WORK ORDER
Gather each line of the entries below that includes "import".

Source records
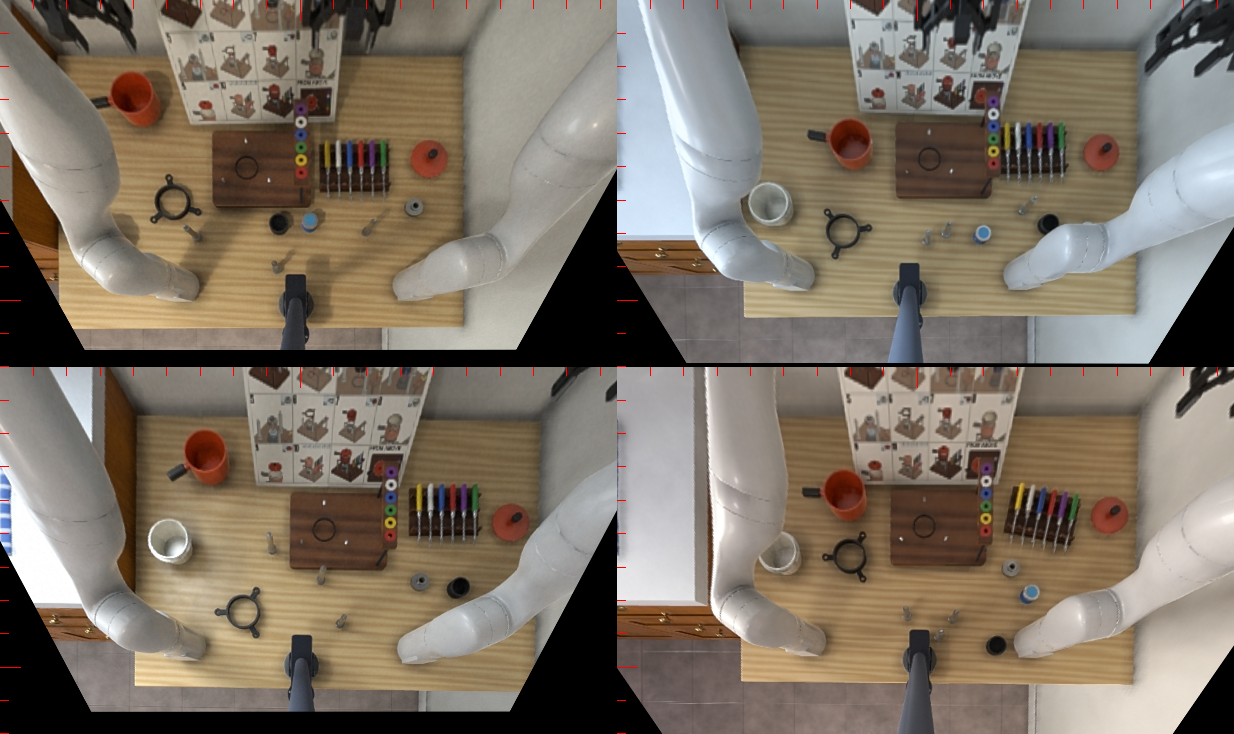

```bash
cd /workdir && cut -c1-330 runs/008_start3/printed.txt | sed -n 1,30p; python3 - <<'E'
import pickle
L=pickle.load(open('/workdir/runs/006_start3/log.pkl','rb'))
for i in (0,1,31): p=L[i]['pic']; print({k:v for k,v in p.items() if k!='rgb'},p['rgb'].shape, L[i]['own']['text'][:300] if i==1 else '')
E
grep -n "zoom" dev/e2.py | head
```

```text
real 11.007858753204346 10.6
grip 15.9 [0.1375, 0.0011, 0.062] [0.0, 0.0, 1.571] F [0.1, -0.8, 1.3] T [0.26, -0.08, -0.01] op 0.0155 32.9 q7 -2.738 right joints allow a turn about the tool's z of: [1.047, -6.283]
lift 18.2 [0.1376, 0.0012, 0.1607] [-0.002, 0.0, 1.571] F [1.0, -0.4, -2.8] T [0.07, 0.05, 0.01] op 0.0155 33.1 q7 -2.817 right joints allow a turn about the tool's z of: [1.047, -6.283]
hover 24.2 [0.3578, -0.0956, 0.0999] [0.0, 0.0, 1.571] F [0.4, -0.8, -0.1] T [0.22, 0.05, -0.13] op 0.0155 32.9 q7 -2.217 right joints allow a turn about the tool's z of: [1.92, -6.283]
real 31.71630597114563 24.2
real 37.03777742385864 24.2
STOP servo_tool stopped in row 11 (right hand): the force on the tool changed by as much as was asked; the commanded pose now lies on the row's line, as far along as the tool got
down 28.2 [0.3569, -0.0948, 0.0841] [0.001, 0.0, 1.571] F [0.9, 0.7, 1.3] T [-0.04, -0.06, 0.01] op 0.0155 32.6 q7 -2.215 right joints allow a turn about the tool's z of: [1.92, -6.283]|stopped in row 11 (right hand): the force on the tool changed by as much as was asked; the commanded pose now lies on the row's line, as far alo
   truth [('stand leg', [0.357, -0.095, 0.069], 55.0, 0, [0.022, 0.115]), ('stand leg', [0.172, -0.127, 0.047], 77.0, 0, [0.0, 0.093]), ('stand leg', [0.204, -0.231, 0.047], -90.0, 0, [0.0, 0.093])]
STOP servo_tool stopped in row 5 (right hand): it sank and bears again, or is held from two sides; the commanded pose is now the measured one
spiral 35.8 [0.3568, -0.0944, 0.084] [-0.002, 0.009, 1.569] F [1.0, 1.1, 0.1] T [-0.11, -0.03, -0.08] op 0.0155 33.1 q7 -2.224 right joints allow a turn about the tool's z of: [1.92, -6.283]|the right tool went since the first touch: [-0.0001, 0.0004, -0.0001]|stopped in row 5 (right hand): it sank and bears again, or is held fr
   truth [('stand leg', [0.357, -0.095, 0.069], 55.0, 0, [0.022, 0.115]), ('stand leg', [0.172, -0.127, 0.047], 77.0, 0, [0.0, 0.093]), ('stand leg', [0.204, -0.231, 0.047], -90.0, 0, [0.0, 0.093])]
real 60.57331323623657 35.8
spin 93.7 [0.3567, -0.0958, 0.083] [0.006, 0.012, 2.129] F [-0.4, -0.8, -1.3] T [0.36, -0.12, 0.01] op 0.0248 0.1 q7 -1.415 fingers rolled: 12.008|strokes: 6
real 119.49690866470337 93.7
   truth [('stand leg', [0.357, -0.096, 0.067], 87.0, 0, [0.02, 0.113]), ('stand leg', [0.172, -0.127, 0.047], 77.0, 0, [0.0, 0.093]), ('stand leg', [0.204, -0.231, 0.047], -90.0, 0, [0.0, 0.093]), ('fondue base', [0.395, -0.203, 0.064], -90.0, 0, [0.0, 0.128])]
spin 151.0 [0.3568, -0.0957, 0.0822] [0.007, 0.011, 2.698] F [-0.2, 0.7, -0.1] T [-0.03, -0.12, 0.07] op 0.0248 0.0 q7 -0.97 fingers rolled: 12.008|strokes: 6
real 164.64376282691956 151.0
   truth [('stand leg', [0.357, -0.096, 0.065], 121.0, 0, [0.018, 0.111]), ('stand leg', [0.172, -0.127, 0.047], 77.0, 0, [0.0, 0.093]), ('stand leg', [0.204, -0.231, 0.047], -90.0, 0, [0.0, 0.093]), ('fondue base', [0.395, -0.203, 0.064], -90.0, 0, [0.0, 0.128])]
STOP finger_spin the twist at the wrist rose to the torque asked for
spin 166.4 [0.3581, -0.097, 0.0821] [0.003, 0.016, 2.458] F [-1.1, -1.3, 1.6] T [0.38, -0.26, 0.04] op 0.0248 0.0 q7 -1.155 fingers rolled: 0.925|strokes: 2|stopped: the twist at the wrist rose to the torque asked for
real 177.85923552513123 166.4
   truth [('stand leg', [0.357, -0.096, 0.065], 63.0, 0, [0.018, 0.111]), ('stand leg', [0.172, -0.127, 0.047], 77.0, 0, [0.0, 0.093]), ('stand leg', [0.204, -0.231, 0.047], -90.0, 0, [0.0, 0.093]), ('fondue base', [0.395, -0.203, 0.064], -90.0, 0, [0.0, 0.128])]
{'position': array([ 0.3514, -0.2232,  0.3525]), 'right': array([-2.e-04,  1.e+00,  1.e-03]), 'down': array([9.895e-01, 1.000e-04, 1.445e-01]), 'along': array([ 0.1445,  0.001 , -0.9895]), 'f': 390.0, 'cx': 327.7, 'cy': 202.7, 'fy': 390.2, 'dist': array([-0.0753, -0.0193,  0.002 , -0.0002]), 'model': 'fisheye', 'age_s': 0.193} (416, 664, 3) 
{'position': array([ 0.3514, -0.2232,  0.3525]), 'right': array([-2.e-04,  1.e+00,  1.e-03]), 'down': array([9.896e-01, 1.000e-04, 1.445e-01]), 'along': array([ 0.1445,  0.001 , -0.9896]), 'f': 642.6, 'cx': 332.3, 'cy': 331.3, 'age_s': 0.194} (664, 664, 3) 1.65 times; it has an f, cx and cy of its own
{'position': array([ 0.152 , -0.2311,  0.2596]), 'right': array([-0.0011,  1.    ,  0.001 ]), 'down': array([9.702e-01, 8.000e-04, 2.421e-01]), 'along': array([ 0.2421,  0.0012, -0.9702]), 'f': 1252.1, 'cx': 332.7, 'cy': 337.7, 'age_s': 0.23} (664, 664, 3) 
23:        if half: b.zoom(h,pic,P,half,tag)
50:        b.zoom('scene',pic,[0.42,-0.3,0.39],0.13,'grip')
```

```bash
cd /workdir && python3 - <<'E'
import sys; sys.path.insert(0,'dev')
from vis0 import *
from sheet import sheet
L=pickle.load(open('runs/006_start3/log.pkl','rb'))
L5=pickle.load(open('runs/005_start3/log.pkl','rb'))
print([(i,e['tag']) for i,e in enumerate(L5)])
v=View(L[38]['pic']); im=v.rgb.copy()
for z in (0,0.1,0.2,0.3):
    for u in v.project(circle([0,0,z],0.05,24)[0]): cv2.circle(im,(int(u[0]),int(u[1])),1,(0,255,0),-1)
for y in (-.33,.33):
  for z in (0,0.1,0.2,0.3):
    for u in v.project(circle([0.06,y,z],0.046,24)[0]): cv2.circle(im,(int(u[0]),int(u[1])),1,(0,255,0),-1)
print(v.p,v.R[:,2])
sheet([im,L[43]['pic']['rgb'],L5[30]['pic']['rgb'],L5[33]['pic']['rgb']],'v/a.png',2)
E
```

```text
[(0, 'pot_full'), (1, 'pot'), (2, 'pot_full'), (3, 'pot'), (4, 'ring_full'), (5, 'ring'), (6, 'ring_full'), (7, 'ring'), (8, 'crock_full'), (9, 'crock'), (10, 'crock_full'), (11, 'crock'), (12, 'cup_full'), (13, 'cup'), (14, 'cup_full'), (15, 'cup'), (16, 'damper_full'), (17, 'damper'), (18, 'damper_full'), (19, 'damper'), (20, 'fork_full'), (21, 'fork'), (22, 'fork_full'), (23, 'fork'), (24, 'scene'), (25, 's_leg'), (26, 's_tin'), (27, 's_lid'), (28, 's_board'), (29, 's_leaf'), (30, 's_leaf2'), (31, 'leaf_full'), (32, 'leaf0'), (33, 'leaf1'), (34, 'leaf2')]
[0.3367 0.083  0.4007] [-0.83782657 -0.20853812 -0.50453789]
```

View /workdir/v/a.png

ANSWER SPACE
import pickle
import sys; sys.path.insert(0,'dev')
from vis0 import *
from sheet import sheet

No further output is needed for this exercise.